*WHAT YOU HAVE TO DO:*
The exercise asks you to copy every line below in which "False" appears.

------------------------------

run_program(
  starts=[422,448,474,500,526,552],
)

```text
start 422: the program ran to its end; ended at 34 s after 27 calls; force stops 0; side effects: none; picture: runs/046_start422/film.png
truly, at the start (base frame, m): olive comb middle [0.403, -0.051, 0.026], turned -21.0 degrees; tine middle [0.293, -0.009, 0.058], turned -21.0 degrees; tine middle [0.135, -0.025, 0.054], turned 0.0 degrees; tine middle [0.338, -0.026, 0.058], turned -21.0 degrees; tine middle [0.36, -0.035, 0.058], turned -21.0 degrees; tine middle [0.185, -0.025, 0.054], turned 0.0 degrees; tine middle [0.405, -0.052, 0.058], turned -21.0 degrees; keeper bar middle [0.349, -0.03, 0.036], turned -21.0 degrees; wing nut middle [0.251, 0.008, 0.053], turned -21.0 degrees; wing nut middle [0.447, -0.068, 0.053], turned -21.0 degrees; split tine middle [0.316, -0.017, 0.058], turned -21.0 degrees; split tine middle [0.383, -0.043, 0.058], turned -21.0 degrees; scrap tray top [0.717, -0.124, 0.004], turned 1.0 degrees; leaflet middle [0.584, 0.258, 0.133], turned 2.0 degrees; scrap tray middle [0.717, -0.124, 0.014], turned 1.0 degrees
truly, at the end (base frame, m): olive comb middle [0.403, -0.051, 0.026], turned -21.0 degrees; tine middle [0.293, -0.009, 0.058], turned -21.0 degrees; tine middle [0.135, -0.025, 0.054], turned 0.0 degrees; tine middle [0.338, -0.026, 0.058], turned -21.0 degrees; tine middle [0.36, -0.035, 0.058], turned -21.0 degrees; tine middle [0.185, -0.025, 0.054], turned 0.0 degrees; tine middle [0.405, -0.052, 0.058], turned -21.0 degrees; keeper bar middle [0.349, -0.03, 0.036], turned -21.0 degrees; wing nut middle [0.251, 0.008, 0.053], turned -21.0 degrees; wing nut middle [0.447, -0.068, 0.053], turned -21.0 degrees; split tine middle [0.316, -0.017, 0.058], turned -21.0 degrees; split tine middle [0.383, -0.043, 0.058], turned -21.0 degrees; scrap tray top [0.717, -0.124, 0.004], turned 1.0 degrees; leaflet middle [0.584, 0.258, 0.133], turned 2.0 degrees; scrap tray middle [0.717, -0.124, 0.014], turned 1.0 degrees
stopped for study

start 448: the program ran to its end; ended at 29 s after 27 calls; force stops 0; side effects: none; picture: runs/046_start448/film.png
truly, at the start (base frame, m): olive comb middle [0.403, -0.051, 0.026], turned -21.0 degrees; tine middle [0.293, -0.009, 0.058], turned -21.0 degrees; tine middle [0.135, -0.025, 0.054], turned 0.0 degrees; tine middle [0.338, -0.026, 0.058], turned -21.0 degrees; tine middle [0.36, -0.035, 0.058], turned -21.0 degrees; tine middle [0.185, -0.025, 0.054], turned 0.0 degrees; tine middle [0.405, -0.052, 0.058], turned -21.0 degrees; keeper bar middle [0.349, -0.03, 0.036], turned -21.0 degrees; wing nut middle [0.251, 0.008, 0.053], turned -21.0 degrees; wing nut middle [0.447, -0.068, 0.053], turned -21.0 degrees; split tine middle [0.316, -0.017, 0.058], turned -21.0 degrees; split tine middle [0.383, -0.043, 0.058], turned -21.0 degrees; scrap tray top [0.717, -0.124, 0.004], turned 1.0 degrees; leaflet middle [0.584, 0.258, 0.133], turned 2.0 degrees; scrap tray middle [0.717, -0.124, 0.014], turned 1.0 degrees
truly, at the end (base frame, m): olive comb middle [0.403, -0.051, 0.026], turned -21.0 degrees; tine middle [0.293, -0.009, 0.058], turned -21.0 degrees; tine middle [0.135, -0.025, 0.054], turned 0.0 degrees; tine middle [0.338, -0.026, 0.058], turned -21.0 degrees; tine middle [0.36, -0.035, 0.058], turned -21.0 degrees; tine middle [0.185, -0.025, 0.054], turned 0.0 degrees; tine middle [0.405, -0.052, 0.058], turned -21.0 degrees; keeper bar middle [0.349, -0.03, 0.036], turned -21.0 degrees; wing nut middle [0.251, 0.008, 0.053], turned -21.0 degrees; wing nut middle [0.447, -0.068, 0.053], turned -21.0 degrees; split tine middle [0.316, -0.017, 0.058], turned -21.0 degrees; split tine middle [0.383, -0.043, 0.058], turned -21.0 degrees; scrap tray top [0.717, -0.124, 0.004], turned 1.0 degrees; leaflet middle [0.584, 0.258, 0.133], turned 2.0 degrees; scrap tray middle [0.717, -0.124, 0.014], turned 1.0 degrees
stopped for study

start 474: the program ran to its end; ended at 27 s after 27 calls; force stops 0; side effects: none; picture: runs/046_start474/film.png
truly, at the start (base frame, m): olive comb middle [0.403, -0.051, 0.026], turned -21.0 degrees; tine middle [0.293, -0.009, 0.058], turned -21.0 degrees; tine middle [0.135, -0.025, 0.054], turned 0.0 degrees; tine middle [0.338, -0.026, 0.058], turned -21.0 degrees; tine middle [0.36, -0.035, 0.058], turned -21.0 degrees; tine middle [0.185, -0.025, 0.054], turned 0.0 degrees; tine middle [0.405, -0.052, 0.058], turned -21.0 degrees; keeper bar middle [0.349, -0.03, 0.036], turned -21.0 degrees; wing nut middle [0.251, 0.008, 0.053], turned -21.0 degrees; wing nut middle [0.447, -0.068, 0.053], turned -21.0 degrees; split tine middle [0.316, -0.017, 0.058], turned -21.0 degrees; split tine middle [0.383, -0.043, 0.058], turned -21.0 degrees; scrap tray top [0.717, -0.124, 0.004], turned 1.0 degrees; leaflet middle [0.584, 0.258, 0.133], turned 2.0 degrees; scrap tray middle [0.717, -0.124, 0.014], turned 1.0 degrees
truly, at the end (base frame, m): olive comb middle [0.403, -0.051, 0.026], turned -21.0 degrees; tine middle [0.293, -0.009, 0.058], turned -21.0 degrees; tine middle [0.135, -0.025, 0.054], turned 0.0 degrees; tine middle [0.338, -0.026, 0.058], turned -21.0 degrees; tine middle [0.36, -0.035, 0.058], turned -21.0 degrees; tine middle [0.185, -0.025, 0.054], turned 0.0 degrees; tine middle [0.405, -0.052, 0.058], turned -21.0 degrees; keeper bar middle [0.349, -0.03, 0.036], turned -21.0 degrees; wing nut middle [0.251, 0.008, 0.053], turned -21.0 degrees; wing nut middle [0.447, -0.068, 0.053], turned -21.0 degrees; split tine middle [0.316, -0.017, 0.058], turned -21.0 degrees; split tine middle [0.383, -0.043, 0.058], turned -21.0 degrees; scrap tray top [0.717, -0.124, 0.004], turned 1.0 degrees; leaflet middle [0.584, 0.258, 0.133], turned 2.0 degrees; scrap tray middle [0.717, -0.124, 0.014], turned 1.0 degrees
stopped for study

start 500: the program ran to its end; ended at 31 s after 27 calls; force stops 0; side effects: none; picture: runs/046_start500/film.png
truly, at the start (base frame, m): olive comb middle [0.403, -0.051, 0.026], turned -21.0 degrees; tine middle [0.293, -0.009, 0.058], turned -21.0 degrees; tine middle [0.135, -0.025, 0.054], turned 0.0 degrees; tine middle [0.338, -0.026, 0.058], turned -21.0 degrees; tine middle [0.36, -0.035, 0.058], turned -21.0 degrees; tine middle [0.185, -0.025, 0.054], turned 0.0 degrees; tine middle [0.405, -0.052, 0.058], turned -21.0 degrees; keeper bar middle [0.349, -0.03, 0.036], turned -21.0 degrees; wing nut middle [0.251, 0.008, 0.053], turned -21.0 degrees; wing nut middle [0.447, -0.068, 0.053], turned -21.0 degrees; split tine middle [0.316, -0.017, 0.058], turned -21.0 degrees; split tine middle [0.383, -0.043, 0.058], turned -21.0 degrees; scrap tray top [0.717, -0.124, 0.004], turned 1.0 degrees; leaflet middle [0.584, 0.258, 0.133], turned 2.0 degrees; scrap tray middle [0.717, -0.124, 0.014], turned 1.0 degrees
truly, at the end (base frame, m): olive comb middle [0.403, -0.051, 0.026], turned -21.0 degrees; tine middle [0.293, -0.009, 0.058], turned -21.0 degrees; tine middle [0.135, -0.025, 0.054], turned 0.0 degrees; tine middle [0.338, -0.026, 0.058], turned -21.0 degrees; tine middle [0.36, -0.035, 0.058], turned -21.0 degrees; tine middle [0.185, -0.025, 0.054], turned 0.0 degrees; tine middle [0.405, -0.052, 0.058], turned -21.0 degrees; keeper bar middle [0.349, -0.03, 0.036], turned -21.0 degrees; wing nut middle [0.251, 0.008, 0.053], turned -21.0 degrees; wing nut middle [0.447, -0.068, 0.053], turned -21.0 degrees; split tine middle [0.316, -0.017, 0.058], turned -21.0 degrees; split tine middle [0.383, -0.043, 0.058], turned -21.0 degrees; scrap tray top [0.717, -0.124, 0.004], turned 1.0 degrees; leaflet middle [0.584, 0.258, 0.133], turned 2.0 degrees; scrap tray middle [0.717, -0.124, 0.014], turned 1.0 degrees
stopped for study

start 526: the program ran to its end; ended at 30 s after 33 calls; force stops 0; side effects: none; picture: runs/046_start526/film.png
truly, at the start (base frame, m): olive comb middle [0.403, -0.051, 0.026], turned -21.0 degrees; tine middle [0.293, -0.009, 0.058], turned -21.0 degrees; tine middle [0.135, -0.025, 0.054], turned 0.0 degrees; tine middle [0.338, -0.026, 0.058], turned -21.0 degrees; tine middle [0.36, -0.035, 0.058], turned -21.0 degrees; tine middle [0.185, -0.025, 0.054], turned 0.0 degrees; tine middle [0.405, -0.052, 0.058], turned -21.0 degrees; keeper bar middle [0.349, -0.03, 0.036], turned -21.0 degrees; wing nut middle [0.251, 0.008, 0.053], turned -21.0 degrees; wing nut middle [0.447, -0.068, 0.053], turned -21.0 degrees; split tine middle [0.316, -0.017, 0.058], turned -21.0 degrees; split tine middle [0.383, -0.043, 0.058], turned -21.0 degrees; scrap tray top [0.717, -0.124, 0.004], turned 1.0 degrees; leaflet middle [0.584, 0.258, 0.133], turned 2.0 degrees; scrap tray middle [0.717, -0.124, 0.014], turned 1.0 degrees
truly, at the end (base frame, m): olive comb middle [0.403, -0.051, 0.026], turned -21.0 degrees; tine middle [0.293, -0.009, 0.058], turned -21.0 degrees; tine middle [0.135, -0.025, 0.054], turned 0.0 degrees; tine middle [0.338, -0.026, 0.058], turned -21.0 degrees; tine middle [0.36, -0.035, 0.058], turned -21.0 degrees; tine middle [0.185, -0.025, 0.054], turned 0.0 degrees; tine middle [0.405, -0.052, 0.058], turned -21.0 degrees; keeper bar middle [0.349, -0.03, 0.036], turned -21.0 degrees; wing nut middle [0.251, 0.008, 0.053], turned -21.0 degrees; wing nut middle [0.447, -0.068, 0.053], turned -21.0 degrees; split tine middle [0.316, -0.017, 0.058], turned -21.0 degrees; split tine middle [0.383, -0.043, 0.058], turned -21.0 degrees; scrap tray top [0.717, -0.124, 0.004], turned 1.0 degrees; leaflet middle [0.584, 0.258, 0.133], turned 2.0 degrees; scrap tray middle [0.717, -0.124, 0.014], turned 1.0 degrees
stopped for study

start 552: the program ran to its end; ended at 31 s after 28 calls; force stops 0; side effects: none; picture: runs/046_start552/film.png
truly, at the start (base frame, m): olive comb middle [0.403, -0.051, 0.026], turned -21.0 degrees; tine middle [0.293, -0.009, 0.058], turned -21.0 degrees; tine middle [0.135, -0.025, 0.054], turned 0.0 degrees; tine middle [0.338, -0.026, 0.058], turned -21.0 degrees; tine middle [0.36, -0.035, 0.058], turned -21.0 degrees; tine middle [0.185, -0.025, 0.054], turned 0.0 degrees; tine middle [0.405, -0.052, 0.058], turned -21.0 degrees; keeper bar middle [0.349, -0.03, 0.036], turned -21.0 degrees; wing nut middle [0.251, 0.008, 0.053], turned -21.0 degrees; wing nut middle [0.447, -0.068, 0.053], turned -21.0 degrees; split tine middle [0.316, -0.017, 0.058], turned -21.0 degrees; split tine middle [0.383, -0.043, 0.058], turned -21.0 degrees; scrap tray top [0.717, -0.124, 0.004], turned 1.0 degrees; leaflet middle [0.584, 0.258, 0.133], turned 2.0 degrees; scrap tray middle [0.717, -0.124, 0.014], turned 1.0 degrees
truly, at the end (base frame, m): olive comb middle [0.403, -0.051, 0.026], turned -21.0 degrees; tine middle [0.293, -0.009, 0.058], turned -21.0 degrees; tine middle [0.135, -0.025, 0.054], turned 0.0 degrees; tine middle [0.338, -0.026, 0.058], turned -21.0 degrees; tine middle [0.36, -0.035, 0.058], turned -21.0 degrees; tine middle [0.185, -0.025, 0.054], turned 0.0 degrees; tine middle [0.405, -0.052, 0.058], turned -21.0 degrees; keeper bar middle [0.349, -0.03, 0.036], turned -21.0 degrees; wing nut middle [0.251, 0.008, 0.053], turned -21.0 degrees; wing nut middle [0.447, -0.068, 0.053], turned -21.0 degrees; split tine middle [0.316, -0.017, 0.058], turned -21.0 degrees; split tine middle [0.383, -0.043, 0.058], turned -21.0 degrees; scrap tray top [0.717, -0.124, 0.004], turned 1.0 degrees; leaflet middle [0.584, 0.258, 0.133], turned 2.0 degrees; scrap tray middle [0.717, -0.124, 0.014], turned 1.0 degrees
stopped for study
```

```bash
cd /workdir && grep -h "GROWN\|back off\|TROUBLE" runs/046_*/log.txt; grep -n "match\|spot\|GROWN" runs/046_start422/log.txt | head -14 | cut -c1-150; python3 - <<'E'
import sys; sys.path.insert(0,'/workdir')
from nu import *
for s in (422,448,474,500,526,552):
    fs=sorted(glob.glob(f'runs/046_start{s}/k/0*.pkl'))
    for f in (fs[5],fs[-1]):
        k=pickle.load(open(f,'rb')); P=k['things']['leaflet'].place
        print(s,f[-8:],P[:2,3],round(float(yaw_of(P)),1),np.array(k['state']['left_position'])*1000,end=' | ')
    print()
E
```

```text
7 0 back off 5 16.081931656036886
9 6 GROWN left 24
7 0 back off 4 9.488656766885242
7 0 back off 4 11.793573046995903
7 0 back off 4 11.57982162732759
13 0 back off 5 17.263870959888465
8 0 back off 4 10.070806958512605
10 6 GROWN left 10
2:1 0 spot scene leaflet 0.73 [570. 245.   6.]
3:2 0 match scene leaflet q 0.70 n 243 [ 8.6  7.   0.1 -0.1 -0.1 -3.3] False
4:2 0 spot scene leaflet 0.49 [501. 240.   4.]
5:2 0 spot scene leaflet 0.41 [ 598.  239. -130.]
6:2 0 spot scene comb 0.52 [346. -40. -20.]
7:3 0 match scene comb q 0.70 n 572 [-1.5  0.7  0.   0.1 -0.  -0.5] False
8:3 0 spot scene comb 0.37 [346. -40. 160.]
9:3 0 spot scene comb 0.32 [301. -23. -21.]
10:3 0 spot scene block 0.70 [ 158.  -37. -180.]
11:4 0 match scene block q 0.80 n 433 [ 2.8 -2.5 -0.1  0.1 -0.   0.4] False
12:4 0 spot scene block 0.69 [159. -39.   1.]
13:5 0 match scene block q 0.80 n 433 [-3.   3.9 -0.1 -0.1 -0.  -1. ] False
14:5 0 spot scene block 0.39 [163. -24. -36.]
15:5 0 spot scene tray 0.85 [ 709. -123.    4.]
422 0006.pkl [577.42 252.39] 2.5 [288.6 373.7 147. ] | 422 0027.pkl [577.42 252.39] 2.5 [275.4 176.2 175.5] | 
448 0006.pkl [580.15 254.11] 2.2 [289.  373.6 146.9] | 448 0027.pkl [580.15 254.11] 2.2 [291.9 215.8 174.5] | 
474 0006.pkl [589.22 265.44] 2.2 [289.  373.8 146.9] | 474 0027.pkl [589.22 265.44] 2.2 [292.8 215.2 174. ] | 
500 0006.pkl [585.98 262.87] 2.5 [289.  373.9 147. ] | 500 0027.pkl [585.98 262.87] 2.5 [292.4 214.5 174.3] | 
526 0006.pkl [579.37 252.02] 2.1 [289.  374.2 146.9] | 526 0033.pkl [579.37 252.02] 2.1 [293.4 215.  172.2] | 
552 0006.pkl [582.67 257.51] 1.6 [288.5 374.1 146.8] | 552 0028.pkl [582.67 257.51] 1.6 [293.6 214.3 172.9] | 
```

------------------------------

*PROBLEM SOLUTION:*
3:2 0 match scene leaflet q 0.70 n 243 [ 8.6  7.   0.1 -0.1 -0.1 -3.3] False
7:3 0 match scene comb q 0.70 n 572 [-1.5  0.7  0.   0.1 -0.  -0.5] False
11:4 0 match scene block q 0.80 n 433 [ 2.8 -2.5 -0.1  0.1 -0.   0.4] False
13:5 0 match scene block q 0.80 n 433 [-3.   3.9 -0.1 -0.1 -0.  -1. ] False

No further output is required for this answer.